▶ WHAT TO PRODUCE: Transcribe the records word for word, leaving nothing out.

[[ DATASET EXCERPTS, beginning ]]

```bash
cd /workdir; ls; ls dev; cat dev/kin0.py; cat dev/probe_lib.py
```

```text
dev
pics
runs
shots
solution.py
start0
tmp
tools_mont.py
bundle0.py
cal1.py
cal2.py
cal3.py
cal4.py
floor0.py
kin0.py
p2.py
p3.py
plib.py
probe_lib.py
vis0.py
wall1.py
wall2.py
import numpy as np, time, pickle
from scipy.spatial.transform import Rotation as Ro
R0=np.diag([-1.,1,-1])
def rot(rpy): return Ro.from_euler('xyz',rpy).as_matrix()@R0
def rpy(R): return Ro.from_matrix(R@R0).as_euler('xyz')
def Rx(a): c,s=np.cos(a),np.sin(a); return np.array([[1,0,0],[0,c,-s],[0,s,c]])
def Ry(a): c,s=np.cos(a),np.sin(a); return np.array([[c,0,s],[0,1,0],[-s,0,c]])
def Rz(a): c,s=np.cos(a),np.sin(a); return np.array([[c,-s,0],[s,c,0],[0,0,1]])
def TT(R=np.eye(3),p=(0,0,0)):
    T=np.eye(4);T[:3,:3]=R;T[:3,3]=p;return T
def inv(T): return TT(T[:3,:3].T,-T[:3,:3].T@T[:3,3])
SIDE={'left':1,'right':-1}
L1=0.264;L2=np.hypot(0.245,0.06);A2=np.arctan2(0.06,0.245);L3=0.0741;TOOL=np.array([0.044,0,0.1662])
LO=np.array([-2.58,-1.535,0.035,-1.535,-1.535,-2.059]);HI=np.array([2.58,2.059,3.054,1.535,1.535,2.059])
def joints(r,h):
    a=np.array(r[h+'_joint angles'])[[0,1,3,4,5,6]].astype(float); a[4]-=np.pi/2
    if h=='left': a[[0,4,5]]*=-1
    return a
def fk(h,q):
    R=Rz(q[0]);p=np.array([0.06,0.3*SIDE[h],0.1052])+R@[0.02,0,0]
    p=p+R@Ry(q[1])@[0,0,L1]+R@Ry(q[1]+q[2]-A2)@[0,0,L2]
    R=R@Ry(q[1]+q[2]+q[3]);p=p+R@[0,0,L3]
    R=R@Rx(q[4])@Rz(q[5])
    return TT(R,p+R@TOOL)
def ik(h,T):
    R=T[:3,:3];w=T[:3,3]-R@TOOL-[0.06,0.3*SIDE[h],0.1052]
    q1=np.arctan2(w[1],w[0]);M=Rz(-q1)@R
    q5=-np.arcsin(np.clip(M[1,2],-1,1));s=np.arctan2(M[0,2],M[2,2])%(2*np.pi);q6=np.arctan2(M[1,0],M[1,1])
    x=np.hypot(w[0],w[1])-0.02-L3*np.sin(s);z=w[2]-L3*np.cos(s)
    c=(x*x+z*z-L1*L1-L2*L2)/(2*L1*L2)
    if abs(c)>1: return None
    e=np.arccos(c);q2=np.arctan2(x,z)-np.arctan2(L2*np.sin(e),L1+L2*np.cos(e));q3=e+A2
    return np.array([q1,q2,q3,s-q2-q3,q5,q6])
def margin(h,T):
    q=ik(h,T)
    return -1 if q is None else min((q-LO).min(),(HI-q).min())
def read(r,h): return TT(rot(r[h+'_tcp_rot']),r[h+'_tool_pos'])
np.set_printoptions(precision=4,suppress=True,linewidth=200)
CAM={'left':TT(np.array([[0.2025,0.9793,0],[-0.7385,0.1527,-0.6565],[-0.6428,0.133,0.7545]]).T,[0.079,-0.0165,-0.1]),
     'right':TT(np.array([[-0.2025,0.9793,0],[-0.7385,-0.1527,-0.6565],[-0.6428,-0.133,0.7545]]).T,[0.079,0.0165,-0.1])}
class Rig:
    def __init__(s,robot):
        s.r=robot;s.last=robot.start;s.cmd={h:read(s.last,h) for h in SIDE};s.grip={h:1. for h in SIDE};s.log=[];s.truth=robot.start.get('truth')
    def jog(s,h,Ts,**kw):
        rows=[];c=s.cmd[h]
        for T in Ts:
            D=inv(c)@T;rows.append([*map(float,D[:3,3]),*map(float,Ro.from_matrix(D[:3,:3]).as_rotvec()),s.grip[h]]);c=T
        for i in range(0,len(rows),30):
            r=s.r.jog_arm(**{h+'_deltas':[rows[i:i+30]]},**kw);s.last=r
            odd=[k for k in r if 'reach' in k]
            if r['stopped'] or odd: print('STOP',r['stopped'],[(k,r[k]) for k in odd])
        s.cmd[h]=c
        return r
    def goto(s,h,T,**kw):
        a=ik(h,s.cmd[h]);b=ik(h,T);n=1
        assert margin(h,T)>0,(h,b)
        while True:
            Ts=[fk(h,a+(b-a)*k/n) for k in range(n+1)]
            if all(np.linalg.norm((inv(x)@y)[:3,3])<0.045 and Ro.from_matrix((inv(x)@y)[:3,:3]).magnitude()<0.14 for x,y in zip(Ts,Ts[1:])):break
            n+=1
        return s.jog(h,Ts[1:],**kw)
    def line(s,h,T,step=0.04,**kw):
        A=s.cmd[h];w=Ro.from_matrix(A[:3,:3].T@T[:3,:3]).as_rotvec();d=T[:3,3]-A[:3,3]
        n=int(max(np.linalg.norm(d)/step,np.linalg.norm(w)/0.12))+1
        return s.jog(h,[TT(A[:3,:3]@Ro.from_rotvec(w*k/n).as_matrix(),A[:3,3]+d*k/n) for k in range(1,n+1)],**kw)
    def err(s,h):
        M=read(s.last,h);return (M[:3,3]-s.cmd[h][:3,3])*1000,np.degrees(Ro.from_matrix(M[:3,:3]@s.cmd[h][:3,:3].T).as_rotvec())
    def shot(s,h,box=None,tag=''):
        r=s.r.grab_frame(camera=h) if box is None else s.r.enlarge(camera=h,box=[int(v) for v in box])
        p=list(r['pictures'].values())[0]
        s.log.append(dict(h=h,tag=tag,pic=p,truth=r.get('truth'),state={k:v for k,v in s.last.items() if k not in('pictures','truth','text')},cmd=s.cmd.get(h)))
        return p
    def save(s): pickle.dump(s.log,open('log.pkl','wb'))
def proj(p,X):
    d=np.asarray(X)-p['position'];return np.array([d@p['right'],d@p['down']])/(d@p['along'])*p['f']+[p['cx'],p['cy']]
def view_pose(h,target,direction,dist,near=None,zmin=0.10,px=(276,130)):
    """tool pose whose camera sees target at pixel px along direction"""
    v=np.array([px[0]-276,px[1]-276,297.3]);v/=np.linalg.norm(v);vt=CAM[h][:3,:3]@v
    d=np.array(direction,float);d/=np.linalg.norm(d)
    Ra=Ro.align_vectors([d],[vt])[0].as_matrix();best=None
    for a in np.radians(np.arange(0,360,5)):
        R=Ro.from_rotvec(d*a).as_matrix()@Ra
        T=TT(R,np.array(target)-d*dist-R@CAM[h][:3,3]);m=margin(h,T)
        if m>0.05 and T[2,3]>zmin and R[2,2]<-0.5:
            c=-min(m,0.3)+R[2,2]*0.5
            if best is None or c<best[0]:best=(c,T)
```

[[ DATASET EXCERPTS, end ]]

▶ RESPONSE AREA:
```bash
cd /workdir; ls; ls dev; cat dev/kin0.py; cat dev/probe_lib.py
```

```text
dev
pics
runs
shots
solution.py
start0
tmp
tools_mont.py
bundle0.py
cal1.py
cal2.py
cal3.py
cal4.py
floor0.py
kin0.py
p2.py
p3.py
plib.py
probe_lib.py
vis0.py
wall1.py
wall2.py
import numpy as np, time, pickle
from scipy.spatial.transform import Rotation as Ro
R0=np.diag([-1.,1,-1])
def rot(rpy): return Ro.from_euler('xyz',rpy).as_matrix()@R0
def rpy(R): return Ro.from_matrix(R@R0).as_euler('xyz')
def Rx(a): c,s=np.cos(a),np.sin(a); return np.array([[1,0,0],[0,c,-s],[0,s,c]])
def Ry(a): c,s=np.cos(a),np.sin(a); return np.array([[c,0,s],[0,1,0],[-s,0,c]])
def Rz(a): c,s=np.cos(a),np.sin(a); return np.array([[c,-s,0],[s,c,0],[0,0,1]])
def TT(R=np.eye(3),p=(0,0,0)):
    T=np.eye(4);T[:3,:3]=R;T[:3,3]=p;return T
def inv(T): return TT(T[:3,:3].T,-T[:3,:3].T@T[:3,3])
SIDE={'left':1,'right':-1}
L1=0.264;L2=np.hypot(0.245,0.06);A2=np.arctan2(0.06,0.245);L3=0.0741;TOOL=np.array([0.044,0,0.1662])
LO=np.array([-2.58,-1.535,0.035,-1.535,-1.535,-2.059]);HI=np.array([2.58,2.059,3.054,1.535,1.535,2.059])
def joints(r,h):
    a=np.array(r[h+'_joint angles'])[[0,1,3,4,5,6]].astype(float); a[4]-=np.pi/2
    if h=='left': a[[0,4,5]]*=-1
    return a
def fk(h,q):
    R=Rz(q[0]);p=np.array([0.06,0.3*SIDE[h],0.1052])+R@[0.02,0,0]
    p=p+R@Ry(q[1])@[0,0,L1]+R@Ry(q[1]+q[2]-A2)@[0,0,L2]
    R=R@Ry(q[1]+q[2]+q[3]);p=p+R@[0,0,L3]
    R=R@Rx(q[4])@Rz(q[5])
    return TT(R,p+R@TOOL)
def ik(h,T):
    R=T[:3,:3];w=T[:3,3]-R@TOOL-[0.06,0.3*SIDE[h],0.1052]
    q1=np.arctan2(w[1],w[0]);M=Rz(-q1)@R
    q5=-np.arcsin(np.clip(M[1,2],-1,1));s=np.arctan2(M[0,2],M[2,2])%(2*np.pi);q6=np.arctan2(M[1,0],M[1,1])
    x=np.hypot(w[0],w[1])-0.02-L3*np.sin(s);z=w[2]-L3*np.cos(s)
    c=(x*x+z*z-L1*L1-L2*L2)/(2*L1*L2)
    if abs(c)>1: return None
    e=np.arccos(c);q2=np.arctan2(x,z)-np.arctan2(L2*np.sin(e),L1+L2*np.cos(e));q3=e+A2
    return np.array([q1,q2,q3,s-q2-q3,q5,q6])
def margin(h,T):
    q=ik(h,T)
    return -1 if q is None else min((q-LO).min(),(HI-q).min())
def read(r,h): return TT(rot(r[h+'_tcp_rot']),r[h+'_tool_pos'])
np.set_printoptions(precision=4,suppress=True,linewidth=200)
CAM={'left':TT(np.array([[0.2025,0.9793,0],[-0.7385,0.1527,-0.6565],[-0.6428,0.133,0.7545]]).T,[0.079,-0.0165,-0.1]),
     'right':TT(np.array([[-0.2025,0.9793,0],[-0.7385,-0.1527,-0.6565],[-0.6428,-0.133,0.7545]]).T,[0.079,0.0165,-0.1])}
class Rig:
    def __init__(s,robot):
        s.r=robot;s.last=robot.start;s.cmd={h:read(s.last,h) for h in SIDE};s.grip={h:1. for h in SIDE};s.log=[];s.truth=robot.start.get('truth')
    def jog(s,h,Ts,**kw):
        rows=[];c=s.cmd[h]
        for T in Ts:
            D=inv(c)@T;rows.append([*map(float,D[:3,3]),*map(float,Ro.from_matrix(D[:3,:3]).as_rotvec()),s.grip[h]]);c=T
        for i in range(0,len(rows),30):
            r=s.r.jog_arm(**{h+'_deltas':[rows[i:i+30]]},**kw);s.last=r
            odd=[k for k in r if 'reach' in k]
            if r['stopped'] or odd: print('STOP',r['stopped'],[(k,r[k]) for k in odd])
        s.cmd[h]=c
        return r
    def goto(s,h,T,**kw):
        a=ik(h,s.cmd[h]);b=ik(h,T);n=1
        assert margin(h,T)>0,(h,b)
        while True:
            Ts=[fk(h,a+(b-a)*k/n) for k in range(n+1)]
            if all(np.linalg.norm((inv(x)@y)[:3,3])<0.045 and Ro.from_matrix((inv(x)@y)[:3,:3]).magnitude()<0.14 for x,y in zip(Ts,Ts[1:])):break
            n+=1
        return s.jog(h,Ts[1:],**kw)
    def line(s,h,T,step=0.04,**kw):
        A=s.cmd[h];w=Ro.from_matrix(A[:3,:3].T@T[:3,:3]).as_rotvec();d=T[:3,3]-A[:3,3]
        n=int(max(np.linalg.norm(d)/step,np.linalg.norm(w)/0.12))+1
        return s.jog(h,[TT(A[:3,:3]@Ro.from_rotvec(w*k/n).as_matrix(),A[:3,3]+d*k/n) for k in range(1,n+1)],**kw)
    def err(s,h):
        M=read(s.last,h);return (M[:3,3]-s.cmd[h][:3,3])*1000,np.degrees(Ro.from_matrix(M[:3,:3]@s.cmd[h][:3,:3].T).as_rotvec())
    def shot(s,h,box=None,tag=''):
        r=s.r.grab_frame(camera=h) if box is None else s.r.enlarge(camera=h,box=[int(v) for v in box])
        p=list(r['pictures'].values())[0]
        s.log.append(dict(h=h,tag=tag,pic=p,truth=r.get('truth'),state={k:v for k,v in s.last.items() if k not in('pictures','truth','text')},cmd=s.cmd.get(h)))
        return p
    def save(s): pickle.dump(s.log,open('log.pkl','wb'))
def proj(p,X):
    d=np.asarray(X)-p['position'];return np.array([d@p['right'],d@p['down']])/(d@p['along'])*p['f']+[p['cx'],p['cy']]
def view_pose(h,target,direction,dist,near=None,zmin=0.10,px=(276,130)):
    """tool pose whose camera sees target at pixel px along direction"""
    v=np.array([px[0]-276,px[1]-276,297.3]);v/=np.linalg.norm(v);vt=CAM[h][:3,:3]@v
    d=np.array(direction,float);d/=np.linalg.norm(d)
    Ra=Ro.align_vectors([d],[vt])[0].as_matrix();best=None
    for a in np.radians(np.arange(0,360,5)):
        R=Ro.from_rotvec(d*a).as_matrix()@Ra
        T=TT(R,np.array(target)-d*dist-R@CAM[h][:3,3]);m=margin(h,T)
        if m>0.05 and T[2,3]>zmin and R[2,2]<-0.5:
            c=-min(m,0.3)+R[2,2]*0.5
            if best is None or c<best[0]:best=(c,T)
```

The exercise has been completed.